It all started when a friend and I had to fly from Scotland to London for work. We were running late leaving the office to catch the plane. I had said to Lucy that I was bursting for the loo, and she said that she needed to go too, but she said the taxi was waiting and there was no time because we were running late so we had to leave now! I’m good at holding it in so I thought – what the hell. Anyway by the time we make it to the airport we were both jigging a bit, but we knew we were running kind of late. Then, when we entered the airport we had to queue for ages to get through all the freaking security checks. Talk about overkill, we had to wait for ages, it took about 5 minutes to check each person’s hand luggage, by the time we had waited in line, then got through ourselves I was really needing to pee again (it comes and goes in waves with me) After we get through security, we checked our boarding card, and looked at what gate we were to leave from, we then realised that we have to walk about a mile to the gate and had 5 minutes until it closed! We made it just in time for boarding and Luce says in her dulcet Glaswegian tones “Hey doll. Ma back teeth are floating, we’ll need to have a pish on the plane.” The check in staff glared at her, and it was kind of embarrassing, but I have to admit I agreed with her, it had been over an hour and a half since first admitting being bursting, and it wasn’t really funny any more!
Anyway, we get all settled on the plane and resign ourselves that we have to wait until it’s flying before we can pee. We had the seats at the back of the plane all to ourselves so at least we could have a little bit of privacy in our dilemma, and we would be first in the toilet when the seatbelt signs flicked off!
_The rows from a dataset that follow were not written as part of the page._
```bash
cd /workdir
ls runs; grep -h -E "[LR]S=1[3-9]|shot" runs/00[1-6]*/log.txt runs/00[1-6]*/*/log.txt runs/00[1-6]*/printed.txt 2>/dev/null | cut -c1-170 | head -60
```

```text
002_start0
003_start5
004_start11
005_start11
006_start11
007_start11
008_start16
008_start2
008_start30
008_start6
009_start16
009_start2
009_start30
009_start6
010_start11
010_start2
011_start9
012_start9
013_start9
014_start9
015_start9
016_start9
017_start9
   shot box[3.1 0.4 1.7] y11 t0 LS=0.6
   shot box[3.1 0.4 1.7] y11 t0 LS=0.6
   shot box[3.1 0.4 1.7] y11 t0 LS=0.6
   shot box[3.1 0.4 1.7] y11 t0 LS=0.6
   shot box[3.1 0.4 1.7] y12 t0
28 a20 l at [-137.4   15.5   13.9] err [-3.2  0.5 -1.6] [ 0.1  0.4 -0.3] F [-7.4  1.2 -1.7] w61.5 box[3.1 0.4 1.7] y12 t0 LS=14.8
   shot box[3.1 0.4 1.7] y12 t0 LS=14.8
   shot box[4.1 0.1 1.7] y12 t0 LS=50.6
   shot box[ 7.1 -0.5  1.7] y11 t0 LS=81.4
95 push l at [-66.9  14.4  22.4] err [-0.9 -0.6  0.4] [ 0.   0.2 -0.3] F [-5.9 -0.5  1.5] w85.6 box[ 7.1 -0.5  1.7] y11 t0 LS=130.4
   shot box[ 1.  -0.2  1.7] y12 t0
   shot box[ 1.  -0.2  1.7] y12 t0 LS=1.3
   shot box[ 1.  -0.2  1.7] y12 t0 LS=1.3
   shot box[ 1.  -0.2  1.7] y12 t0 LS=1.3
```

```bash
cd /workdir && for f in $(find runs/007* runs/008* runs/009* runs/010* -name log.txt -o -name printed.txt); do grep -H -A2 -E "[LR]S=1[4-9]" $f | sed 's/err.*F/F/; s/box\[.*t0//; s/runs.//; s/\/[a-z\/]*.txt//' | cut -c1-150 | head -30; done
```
So we sat there for about 15 minutes, and the plane was still on the runway. By this time it’s been almost an hour and three quarters since we left the office and I’m getting that pleasure/pain thing when I hold the pee in – like if I clench my thighs I get a wee mini–orgasm. So, I’m coping with the wait and it looks like Luce is too. She has her eyes shut, and her legs pressed together tightly, but she looks ok! Then, without warning the announcement system bursts into life, they announce there’s a small technical problem, and that the take off will be delayed by approximately half an hour BUT we can’t get off the plane!!! Lucy’s eyes suddenly open and we look at each other in a slight panic. “I really need to piss,” Lucy says to me through clenched teeth, “they can’t be serious, I knew we wouldn’t be able to go until we were airborne, and I could just about wait that long, the last ten minutes has hurt me, and now I have to wait another half a fucking hour!!! I don’t think I can do it Sal.” With that she reached up and pressed the button to call for assistance. A stewardess approached her, looking very disinterested, almost like she had better things to worry about, she leaned over me to Lucy and said, “Can I help you, Miss?” “Mmmmm, yeah,” said Lucy “Look, I know it is policy for the toilet not to be used until the plane is in the air, but I need to go badly, is it possible for me to go now during this delay please?”
“Oh I’m sorry,” said the stewardess without a second thought, “the lavatory on this craft is out of order, don’t worry though it is only a small delay, and the flight will only be about an hour and a half.” “No, Oh my God, no,” replies Luce, “Its illegal, its fucking illegal, you have to have a toilet, I will fucking sue you, I need a piss, what can I do?!” The stewardess just glares at her “I am sorry young lady, there really is no need for that language, if you speak to me like that again, I will have you arrested and banned from using this airline again. It is not illegal to not have a toilet on board a flight which only takes an hour and a half, even a one year old can hold their urine for that long!” With that she turned and walked away! “Oh Jesus Sal, what a bitch” Lucy said to me. “I canna fucking believe this, I don’t know if I can make it!” The news had caused me a new wave of desperation too, and I pressed my hand into my crotch to provide a bit of extra control. “What else can we do Luce, we’re gonna have to hold it, c’mon babe we’ll do this together, it’s gonna hurt but we’ll be there in an hour and a half, we can do this!”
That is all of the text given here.